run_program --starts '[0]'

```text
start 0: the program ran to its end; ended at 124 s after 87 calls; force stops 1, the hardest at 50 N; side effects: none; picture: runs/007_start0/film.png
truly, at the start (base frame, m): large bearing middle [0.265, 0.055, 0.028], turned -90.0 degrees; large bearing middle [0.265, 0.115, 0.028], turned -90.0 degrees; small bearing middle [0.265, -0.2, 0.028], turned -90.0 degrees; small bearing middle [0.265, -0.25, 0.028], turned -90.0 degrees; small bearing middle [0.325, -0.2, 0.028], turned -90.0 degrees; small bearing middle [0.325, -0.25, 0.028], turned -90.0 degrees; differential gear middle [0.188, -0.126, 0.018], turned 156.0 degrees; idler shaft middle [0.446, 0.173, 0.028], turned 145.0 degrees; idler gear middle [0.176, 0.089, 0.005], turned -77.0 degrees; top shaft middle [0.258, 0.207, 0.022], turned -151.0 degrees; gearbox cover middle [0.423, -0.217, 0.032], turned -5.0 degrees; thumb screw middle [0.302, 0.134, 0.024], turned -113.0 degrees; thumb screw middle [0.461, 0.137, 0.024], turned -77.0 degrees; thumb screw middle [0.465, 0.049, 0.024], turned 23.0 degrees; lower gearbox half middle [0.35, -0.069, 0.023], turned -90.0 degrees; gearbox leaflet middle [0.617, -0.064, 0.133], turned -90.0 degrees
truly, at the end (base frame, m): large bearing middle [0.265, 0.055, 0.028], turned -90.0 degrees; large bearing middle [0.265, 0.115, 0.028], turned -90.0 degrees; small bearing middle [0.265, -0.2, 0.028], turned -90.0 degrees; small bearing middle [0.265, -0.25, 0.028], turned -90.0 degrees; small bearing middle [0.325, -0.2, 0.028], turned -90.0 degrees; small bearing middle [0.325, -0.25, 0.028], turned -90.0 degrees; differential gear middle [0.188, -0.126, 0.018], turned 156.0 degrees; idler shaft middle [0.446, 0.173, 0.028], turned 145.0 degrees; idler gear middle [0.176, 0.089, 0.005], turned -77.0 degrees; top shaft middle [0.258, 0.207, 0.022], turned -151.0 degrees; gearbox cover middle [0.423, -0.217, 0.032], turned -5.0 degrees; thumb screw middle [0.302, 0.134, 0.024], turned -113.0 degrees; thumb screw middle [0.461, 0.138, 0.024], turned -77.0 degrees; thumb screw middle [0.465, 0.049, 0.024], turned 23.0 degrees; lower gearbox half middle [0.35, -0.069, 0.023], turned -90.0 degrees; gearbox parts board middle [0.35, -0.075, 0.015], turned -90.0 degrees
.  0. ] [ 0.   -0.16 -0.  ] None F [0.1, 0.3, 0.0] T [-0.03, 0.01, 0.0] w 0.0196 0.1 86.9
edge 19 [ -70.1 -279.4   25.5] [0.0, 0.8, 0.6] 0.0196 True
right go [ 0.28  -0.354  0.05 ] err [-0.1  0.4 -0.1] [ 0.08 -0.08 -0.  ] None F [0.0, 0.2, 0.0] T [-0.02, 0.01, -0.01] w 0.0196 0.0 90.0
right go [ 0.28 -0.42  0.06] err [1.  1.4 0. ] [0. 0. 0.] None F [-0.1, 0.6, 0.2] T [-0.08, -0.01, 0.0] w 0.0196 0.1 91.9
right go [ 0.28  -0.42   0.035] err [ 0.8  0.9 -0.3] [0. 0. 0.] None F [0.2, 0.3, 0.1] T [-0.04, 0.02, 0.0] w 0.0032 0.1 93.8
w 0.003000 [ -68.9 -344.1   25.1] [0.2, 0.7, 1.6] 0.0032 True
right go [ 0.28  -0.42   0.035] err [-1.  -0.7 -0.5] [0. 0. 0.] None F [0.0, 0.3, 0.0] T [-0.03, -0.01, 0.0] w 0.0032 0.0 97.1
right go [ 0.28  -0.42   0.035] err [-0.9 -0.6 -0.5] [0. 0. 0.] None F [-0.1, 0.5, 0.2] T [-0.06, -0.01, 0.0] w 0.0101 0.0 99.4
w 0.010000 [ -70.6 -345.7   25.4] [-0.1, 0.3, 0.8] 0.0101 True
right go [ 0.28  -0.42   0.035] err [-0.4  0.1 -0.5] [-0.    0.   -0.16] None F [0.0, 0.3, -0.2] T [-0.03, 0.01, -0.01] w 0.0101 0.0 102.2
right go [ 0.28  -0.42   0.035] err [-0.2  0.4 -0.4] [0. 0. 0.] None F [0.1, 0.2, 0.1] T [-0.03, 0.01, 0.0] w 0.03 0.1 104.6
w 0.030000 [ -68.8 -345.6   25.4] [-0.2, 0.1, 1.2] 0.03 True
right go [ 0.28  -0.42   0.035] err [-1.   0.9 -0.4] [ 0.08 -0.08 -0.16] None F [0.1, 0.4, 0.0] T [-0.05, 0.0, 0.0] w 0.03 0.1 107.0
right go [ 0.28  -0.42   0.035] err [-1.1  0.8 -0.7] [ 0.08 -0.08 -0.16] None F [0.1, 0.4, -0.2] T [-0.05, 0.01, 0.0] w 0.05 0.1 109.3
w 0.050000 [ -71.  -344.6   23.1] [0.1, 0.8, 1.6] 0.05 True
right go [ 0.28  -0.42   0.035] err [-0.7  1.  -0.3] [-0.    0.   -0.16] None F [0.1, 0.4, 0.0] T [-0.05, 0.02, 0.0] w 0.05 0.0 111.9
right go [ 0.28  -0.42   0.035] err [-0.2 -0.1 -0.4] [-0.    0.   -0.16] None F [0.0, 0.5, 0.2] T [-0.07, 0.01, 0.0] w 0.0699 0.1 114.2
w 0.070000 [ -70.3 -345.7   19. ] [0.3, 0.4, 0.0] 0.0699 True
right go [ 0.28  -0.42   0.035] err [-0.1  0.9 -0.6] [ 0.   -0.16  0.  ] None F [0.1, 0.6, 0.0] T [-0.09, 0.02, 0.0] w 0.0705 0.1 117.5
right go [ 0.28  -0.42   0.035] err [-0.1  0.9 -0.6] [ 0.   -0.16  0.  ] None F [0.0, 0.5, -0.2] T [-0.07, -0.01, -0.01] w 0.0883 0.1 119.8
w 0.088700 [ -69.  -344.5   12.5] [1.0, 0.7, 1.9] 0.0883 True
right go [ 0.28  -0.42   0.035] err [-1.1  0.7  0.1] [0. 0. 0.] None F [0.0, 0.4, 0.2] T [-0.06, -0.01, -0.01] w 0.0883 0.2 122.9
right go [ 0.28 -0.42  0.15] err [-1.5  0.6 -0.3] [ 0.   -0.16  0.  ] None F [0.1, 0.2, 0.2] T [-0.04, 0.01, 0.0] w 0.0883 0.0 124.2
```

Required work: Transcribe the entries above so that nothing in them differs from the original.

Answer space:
run_program --starts '[0]'

```text
start 0: the program ran to its end; ended at 124 s after 87 calls; force stops 1, the hardest at 50 N; side effects: none; picture: runs/007_start0/film.png
truly, at the start (base frame, m): large bearing middle [0.265, 0.055, 0.028], turned -90.0 degrees; large bearing middle [0.265, 0.115, 0.028], turned -90.0 degrees; small bearing middle [0.265, -0.2, 0.028], turned -90.0 degrees; small bearing middle [0.265, -0.25, 0.028], turned -90.0 degrees; small bearing middle [0.325, -0.2, 0.028], turned -90.0 degrees; small bearing middle [0.325, -0.25, 0.028], turned -90.0 degrees; differential gear middle [0.188, -0.126, 0.018], turned 156.0 degrees; idler shaft middle [0.446, 0.173, 0.028], turned 145.0 degrees; idler gear middle [0.176, 0.089, 0.005], turned -77.0 degrees; top shaft middle [0.258, 0.207, 0.022], turned -151.0 degrees; gearbox cover middle [0.423, -0.217, 0.032], turned -5.0 degrees; thumb screw middle [0.302, 0.134, 0.024], turned -113.0 degrees; thumb screw middle [0.461, 0.137, 0.024], turned -77.0 degrees; thumb screw middle [0.465, 0.049, 0.024], turned 23.0 degrees; lower gearbox half middle [0.35, -0.069, 0.023], turned -90.0 degrees; gearbox leaflet middle [0.617, -0.064, 0.133], turned -90.0 degrees
truly, at the end (base frame, m): large bearing middle [0.265, 0.055, 0.028], turned -90.0 degrees; large bearing middle [0.265, 0.115, 0.028], turned -90.0 degrees; small bearing middle [0.265, -0.2, 0.028], turned -90.0 degrees; small bearing middle [0.265, -0.25, 0.028], turned -90.0 degrees; small bearing middle [0.325, -0.2, 0.028], turned -90.0 degrees; small bearing middle [0.325, -0.25, 0.028], turned -90.0 degrees; differential gear middle [0.188, -0.126, 0.018], turned 156.0 degrees; idler shaft middle [0.446, 0.173, 0.028], turned 145.0 degrees; idler gear middle [0.176, 0.089, 0.005], turned -77.0 degrees; top shaft middle [0.258, 0.207, 0.022], turned -151.0 degrees; gearbox cover middle [0.423, -0.217, 0.032], turned -5.0 degrees; thumb screw middle [0.302, 0.134, 0.024], turned -113.0 degrees; thumb screw middle [0.461, 0.138, 0.024], turned -77.0 degrees; thumb screw middle [0.465, 0.049, 0.024], turned 23.0 degrees; lower gearbox half middle [0.35, -0.069, 0.023], turned -90.0 degrees; gearbox parts board middle [0.35, -0.075, 0.015], turned -90.0 degrees
.  0. ] [ 0.   -0.16 -0.  ] None F [0.1, 0.3, 0.0] T [-0.03, 0.01, 0.0] w 0.0196 0.1 86.9
edge 19 [ -70.1 -279.4   25.5] [0.0, 0.8, 0.6] 0.0196 True
right go [ 0.28  -0.354  0.05 ] err [-0.1  0.4 -0.1] [ 0.08 -0.08 -0.  ] None F [0.0, 0.2, 0.0] T [-0.02, 0.01, -0.01] w 0.0196 0.0 90.0
right go [ 0.28 -0.42  0.06] err [1.  1.4 0. ] [0. 0. 0.] None F [-0.1, 0.6, 0.2] T [-0.08, -0.01, 0.0] w 0.0196 0.1 91.9
right go [ 0.28  -0.42   0.035] err [ 0.8  0.9 -0.3] [0. 0. 0.] None F [0.2, 0.3, 0.1] T [-0.04, 0.02, 0.0] w 0.0032 0.1 93.8
w 0.003000 [ -68.9 -344.1   25.1] [0.2, 0.7, 1.6] 0.0032 True
right go [ 0.28  -0.42   0.035] err [-1.  -0.7 -0.5] [0. 0. 0.] None F [0.0, 0.3, 0.0] T [-0.03, -0.01, 0.0] w 0.0032 0.0 97.1
right go [ 0.28  -0.42   0.035] err [-0.9 -0.6 -0.5] [0. 0. 0.] None F [-0.1, 0.5, 0.2] T [-0.06, -0.01, 0.0] w 0.0101 0.0 99.4
w 0.010000 [ -70.6 -345.7   25.4] [-0.1, 0.3, 0.8] 0.0101 True
right go [ 0.28  -0.42   0.035] err [-0.4  0.1 -0.5] [-0.    0.   -0.16] None F [0.0, 0.3, -0.2] T [-0.03, 0.01, -0.01] w 0.0101 0.0 102.2
right go [ 0.28  -0.42   0.035] err [-0.2  0.4 -0.4] [0. 0. 0.] None F [0.1, 0.2, 0.1] T [-0.03, 0.01, 0.0] w 0.03 0.1 104.6
w 0.030000 [ -68.8 -345.6   25.4] [-0.2, 0.1, 1.2] 0.03 True
right go [ 0.28  -0.42   0.035] err [-1.   0.9 -0.4] [ 0.08 -0.08 -0.16] None F [0.1, 0.4, 0.0] T [-0.05, 0.0, 0.0] w 0.03 0.1 107.0
right go [ 0.28  -0.42   0.035] err [-1.1  0.8 -0.7] [ 0.08 -0.08 -0.16] None F [0.1, 0.4, -0.2] T [-0.05, 0.01, 0.0] w 0.05 0.1 109.3
w 0.050000 [ -71.  -344.6   23.1] [0.1, 0.8, 1.6] 0.05 True
right go [ 0.28  -0.42   0.035] err [-0.7  1.  -0.3] [-0.    0.   -0.16] None F [0.1, 0.4, 0.0] T [-0.05, 0.02, 0.0] w 0.05 0.0 111.9
right go [ 0.28  -0.42   0.035] err [-0.2 -0.1 -0.4] [-0.    0.   -0.16] None F [0.0, 0.5, 0.2] T [-0.07, 0.01, 0.0] w 0.0699 0.1 114.2
w 0.070000 [ -70.3 -345.7   19. ] [0.3, 0.4, 0.0] 0.0699 True
right go [ 0.28  -0.42   0.035] err [-0.1  0.9 -0.6] [ 0.   -0.16  0.  ] None F [0.1, 0.6, 0.0] T [-0.09, 0.02, 0.0] w 0.0705 0.1 117.5
right go [ 0.28  -0.42   0.035] err [-0.1  0.9 -0.6] [ 0.   -0.16  0.  ] None F [0.0, 0.5, -0.2] T [-0.07, -0.01, -0.01] w 0.0883 0.1 119.8
w 0.088700 [ -69.  -344.5   12.5] [1.0, 0.7, 1.9] 0.0883 True
right go [ 0.28  -0.42   0.035] err [-1.1  0.7  0.1] [0. 0. 0.] None F [0.0, 0.4, 0.2] T [-0.06, -0.01, -0.01] w 0.0883 0.2 122.9
right go [ 0.28 -0.42  0.15] err [-1.5  0.6 -0.3] [ 0.   -0.16  0.  ] None F [0.1, 0.2, 0.2] T [-0.04, 0.01, 0.0] w 0.0883 0.0 124.2
```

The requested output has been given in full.